The time of this Palestinian persecution was a period of tetrarchy, that is, the reign of four actual emperors. Therefore, in response to the refusal to make a sacrifice to the gods, the Proconsul ordered Procopius to pour a libation to the “four kings.” In response, the martyr quoted Homer’s Iliad (2.204): “There is no good in multiple powers, let there be one ruler!” The testimony of the holy martyrs of Christ in history followed a certain special plan, which in a remarkable way reproduced the sequence of the ancient Creeds.
Thus, Procopius’ refusal to sacrifice to the Gods was consistent with the Christian monotheistic confession of faith, and, in fact, reproduced the first lines of the Symbol: “I believe in the One God, the Almighty.” The words about the One Sovereign, formally referring to the words of the ancient Greek classic Homer, in fact, meant fidelity to the further words of the Christian confession: “I believe in the One Lord Jesus.” Christians recognized Jesus as Their One Ruler and Master, which extremely irritated the pagans, who considered emperors their lords.

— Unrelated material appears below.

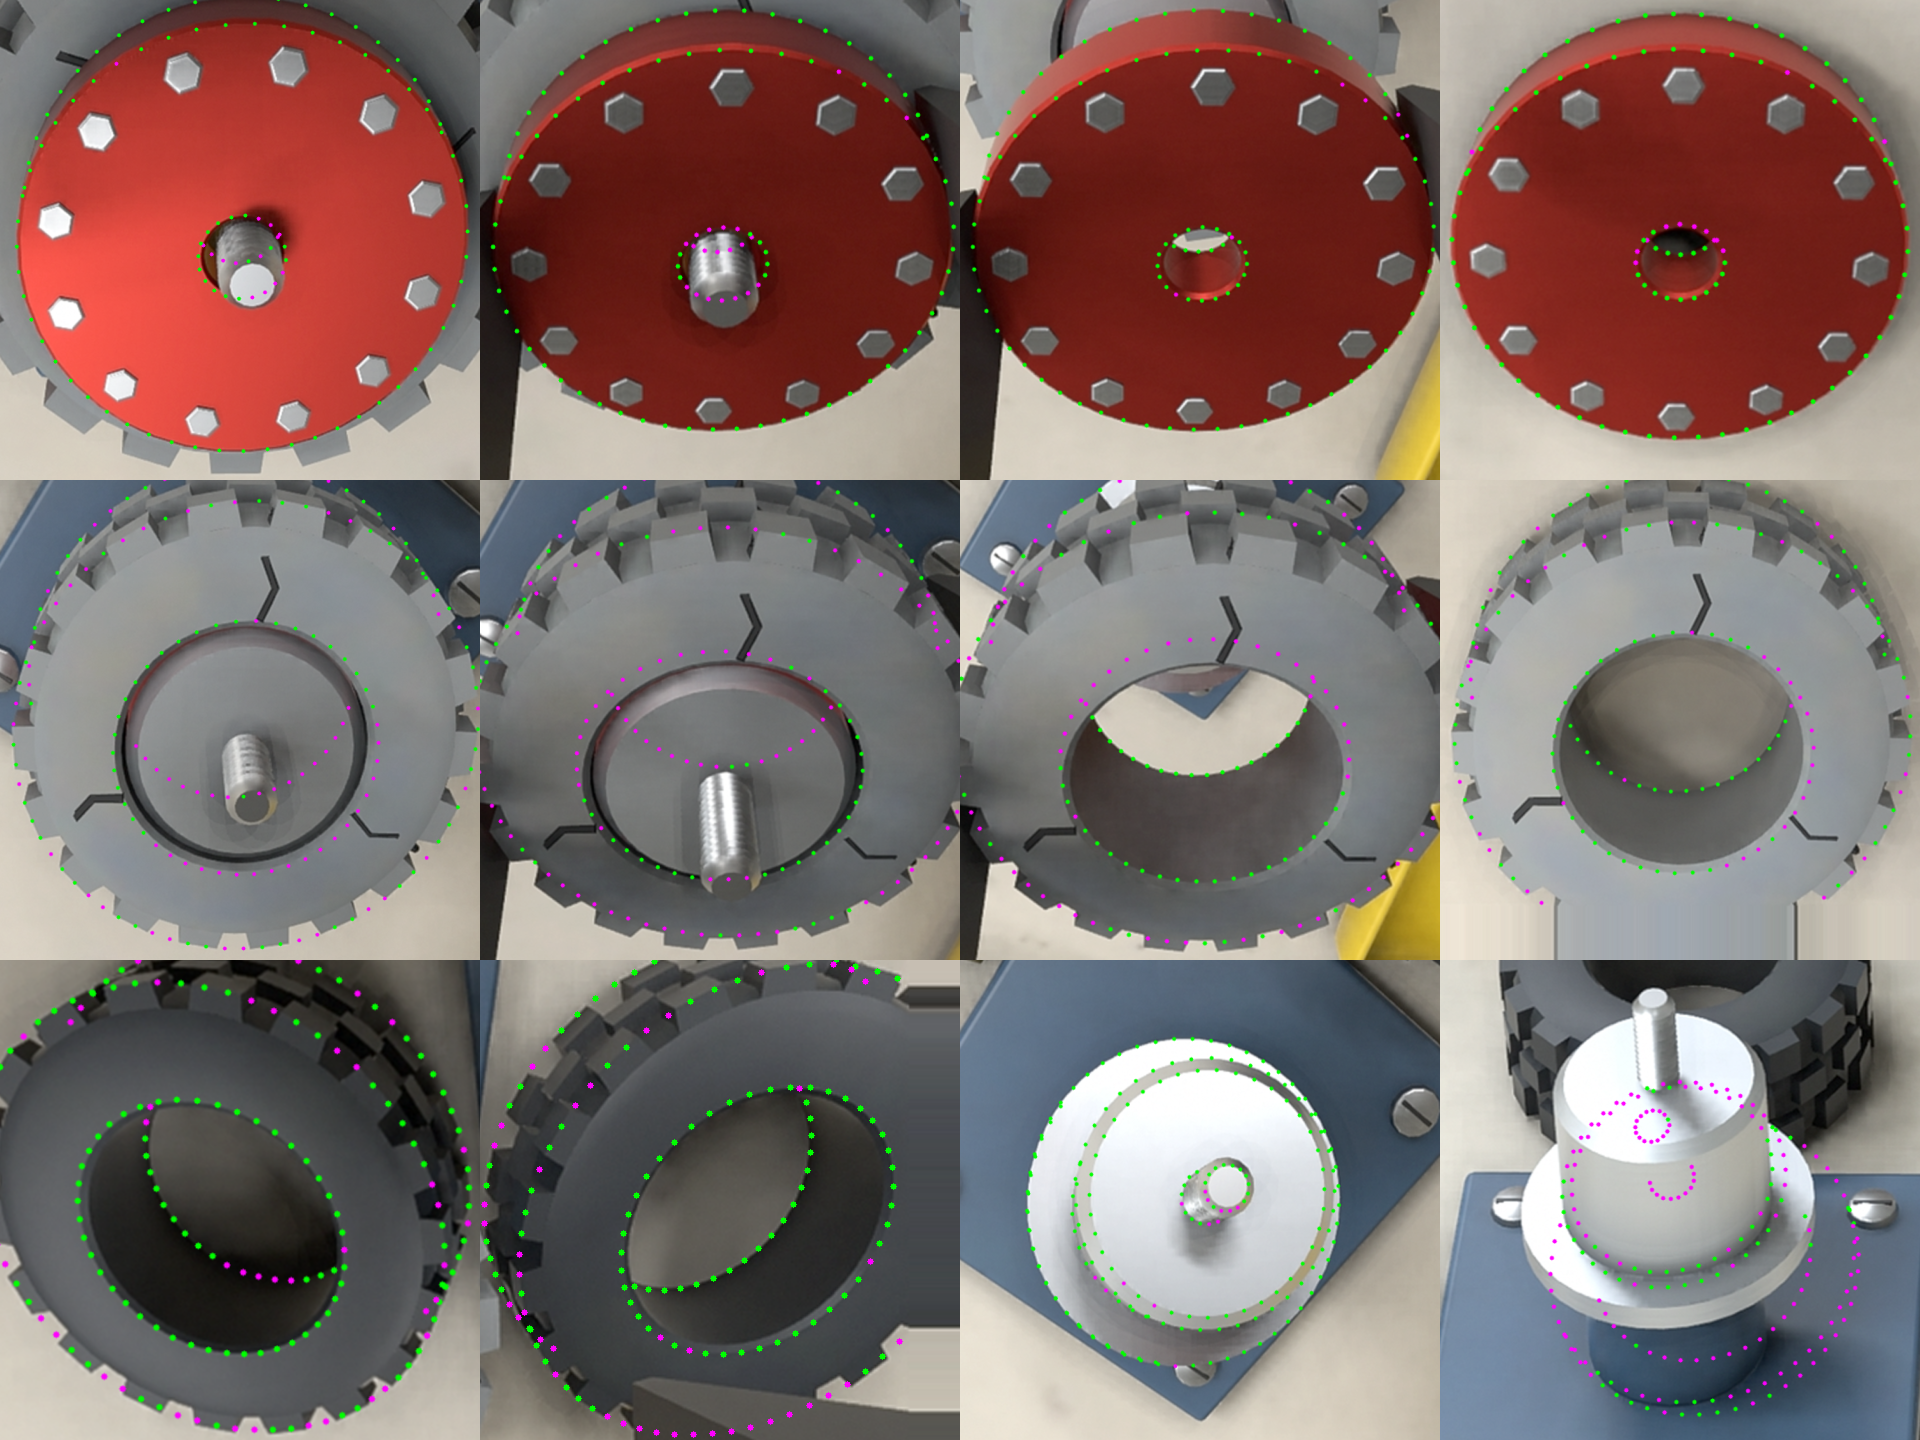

“Having uttered these words, he was beheaded,” is how Eusebius ends his testimony about the martyrdom of Saint Procopius. In the narrative of the feat of the Palestinian martyrs, as we find it in Eusebius, as well as in one of the additional ancient sources, one detail is extremely important. After all, Eusebius calls Procopius “the first martyr,” emphasizing the primacy of this great witness of Christ among the contemporary martyrs among Palestinian Christians. “In Palestine, the first martyr was Procopius,” Eusebius begins his work. For Eusebius, as a historian, sequence and chronology are important. For us, interpreters of the words of ancient authors and the deeds of saints, a theological understanding of each of the few precious words that have reached us is necessary.
According to the Apocalypse, the first martyr was… the Lord Jesus Christ Himself. “Thus says Amen, the faithful and true martyr, the beginning of the creation of God” (Rev. 3:14). In this sense, calling the first martyrs, that is, the first witnesses of the faith who suffered for Christ, Stephen and Thecla, and, very importantly, others, the Ancient Church continued this original biblical analogy. And just as in the first apostolic generation the Lord raised up witnesses of faith similar to Himself, so in every era and in every generation, diocese, region, local church that testified to the faith, there were always those who were the first to suffer for Christ.
The first martyrs are a separate, special, chosen type of holiness. Saint Procopius became such a Palestinian first martyr during the Great Persecution of Diocletian. Originally from Aelia Capitolina, he laid the foundation for the great suffering of Christ’s witnesses: Alphaeus, Zacchaeus, Timothy, Agapius, Thecla, Aphian, Ulphianus, Aedesius, Pamphilus, and many, many others, whose memory is celebrated by the Church together with Procopius and on other days. The memory of the martyrs is thanksgiving to God for their testimony, by the power of whose grace in those days, soon, just twenty years later, under the Emperor Constantine, the Holy City of Jerusalem regained its name.